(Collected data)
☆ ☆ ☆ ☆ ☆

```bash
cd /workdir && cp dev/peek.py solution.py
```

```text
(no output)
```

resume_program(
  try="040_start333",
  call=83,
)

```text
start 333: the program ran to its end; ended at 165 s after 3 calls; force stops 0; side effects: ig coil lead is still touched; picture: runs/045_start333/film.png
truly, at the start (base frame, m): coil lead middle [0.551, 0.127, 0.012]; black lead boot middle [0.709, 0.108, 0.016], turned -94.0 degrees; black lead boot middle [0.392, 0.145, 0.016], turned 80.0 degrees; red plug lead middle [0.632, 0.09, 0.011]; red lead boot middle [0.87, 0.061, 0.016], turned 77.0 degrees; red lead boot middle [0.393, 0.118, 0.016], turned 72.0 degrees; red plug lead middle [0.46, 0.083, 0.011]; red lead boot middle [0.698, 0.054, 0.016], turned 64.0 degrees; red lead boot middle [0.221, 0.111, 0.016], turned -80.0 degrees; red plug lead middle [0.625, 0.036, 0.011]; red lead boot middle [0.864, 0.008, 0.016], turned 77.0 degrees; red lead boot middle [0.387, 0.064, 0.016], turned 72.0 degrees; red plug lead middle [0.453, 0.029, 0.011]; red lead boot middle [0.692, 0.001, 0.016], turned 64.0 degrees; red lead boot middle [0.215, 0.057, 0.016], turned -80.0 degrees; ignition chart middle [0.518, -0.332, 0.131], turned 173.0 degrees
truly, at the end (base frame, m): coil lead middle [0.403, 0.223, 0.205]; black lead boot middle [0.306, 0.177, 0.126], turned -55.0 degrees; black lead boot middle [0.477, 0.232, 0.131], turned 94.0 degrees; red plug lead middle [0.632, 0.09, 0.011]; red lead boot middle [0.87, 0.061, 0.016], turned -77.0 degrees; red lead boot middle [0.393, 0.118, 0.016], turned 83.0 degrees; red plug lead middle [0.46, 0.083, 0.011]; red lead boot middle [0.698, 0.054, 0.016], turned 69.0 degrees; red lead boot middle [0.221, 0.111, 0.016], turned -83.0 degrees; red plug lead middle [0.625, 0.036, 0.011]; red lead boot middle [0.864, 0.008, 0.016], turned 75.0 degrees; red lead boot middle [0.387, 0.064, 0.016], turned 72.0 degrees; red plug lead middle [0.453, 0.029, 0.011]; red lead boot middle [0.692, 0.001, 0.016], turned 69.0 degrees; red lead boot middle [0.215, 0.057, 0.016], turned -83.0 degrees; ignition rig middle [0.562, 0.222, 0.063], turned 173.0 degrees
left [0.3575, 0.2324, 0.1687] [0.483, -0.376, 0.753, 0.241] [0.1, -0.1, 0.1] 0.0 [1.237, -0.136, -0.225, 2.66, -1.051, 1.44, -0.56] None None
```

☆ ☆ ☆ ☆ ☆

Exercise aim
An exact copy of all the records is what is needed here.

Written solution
```bash
cd /workdir && cp dev/peek.py solution.py
```

```text
(no output)
```

resume_program(
  try="040_start333",
  call=83,
)

```text
start 333: the program ran to its end; ended at 165 s after 3 calls; force stops 0; side effects: ig coil lead is still touched; picture: runs/045_start333/film.png
truly, at the start (base frame, m): coil lead middle [0.551, 0.127, 0.012]; black lead boot middle [0.709, 0.108, 0.016], turned -94.0 degrees; black lead boot middle [0.392, 0.145, 0.016], turned 80.0 degrees; red plug lead middle [0.632, 0.09, 0.011]; red lead boot middle [0.87, 0.061, 0.016], turned 77.0 degrees; red lead boot middle [0.393, 0.118, 0.016], turned 72.0 degrees; red plug lead middle [0.46, 0.083, 0.011]; red lead boot middle [0.698, 0.054, 0.016], turned 64.0 degrees; red lead boot middle [0.221, 0.111, 0.016], turned -80.0 degrees; red plug lead middle [0.625, 0.036, 0.011]; red lead boot middle [0.864, 0.008, 0.016], turned 77.0 degrees; red lead boot middle [0.387, 0.064, 0.016], turned 72.0 degrees; red plug lead middle [0.453, 0.029, 0.011]; red lead boot middle [0.692, 0.001, 0.016], turned 64.0 degrees; red lead boot middle [0.215, 0.057, 0.016], turned -80.0 degrees; ignition chart middle [0.518, -0.332, 0.131], turned 173.0 degrees
truly, at the end (base frame, m): coil lead middle [0.403, 0.223, 0.205]; black lead boot middle [0.306, 0.177, 0.126], turned -55.0 degrees; black lead boot middle [0.477, 0.232, 0.131], turned 94.0 degrees; red plug lead middle [0.632, 0.09, 0.011]; red lead boot middle [0.87, 0.061, 0.016], turned -77.0 degrees; red lead boot middle [0.393, 0.118, 0.016], turned 83.0 degrees; red plug lead middle [0.46, 0.083, 0.011]; red lead boot middle [0.698, 0.054, 0.016], turned 69.0 degrees; red lead boot middle [0.221, 0.111, 0.016], turned -83.0 degrees; red plug lead middle [0.625, 0.036, 0.011]; red lead boot middle [0.864, 0.008, 0.016], turned 75.0 degrees; red lead boot middle [0.387, 0.064, 0.016], turned 72.0 degrees; red plug lead middle [0.453, 0.029, 0.011]; red lead boot middle [0.692, 0.001, 0.016], turned 69.0 degrees; red lead boot middle [0.215, 0.057, 0.016], turned -83.0 degrees; ignition rig middle [0.562, 0.222, 0.063], turned 173.0 degrees
left [0.3575, 0.2324, 0.1687] [0.483, -0.376, 0.753, 0.241] [0.1, -0.1, 0.1] 0.0 [1.237, -0.136, -0.225, 2.66, -1.051, 1.44, -0.56] None None
```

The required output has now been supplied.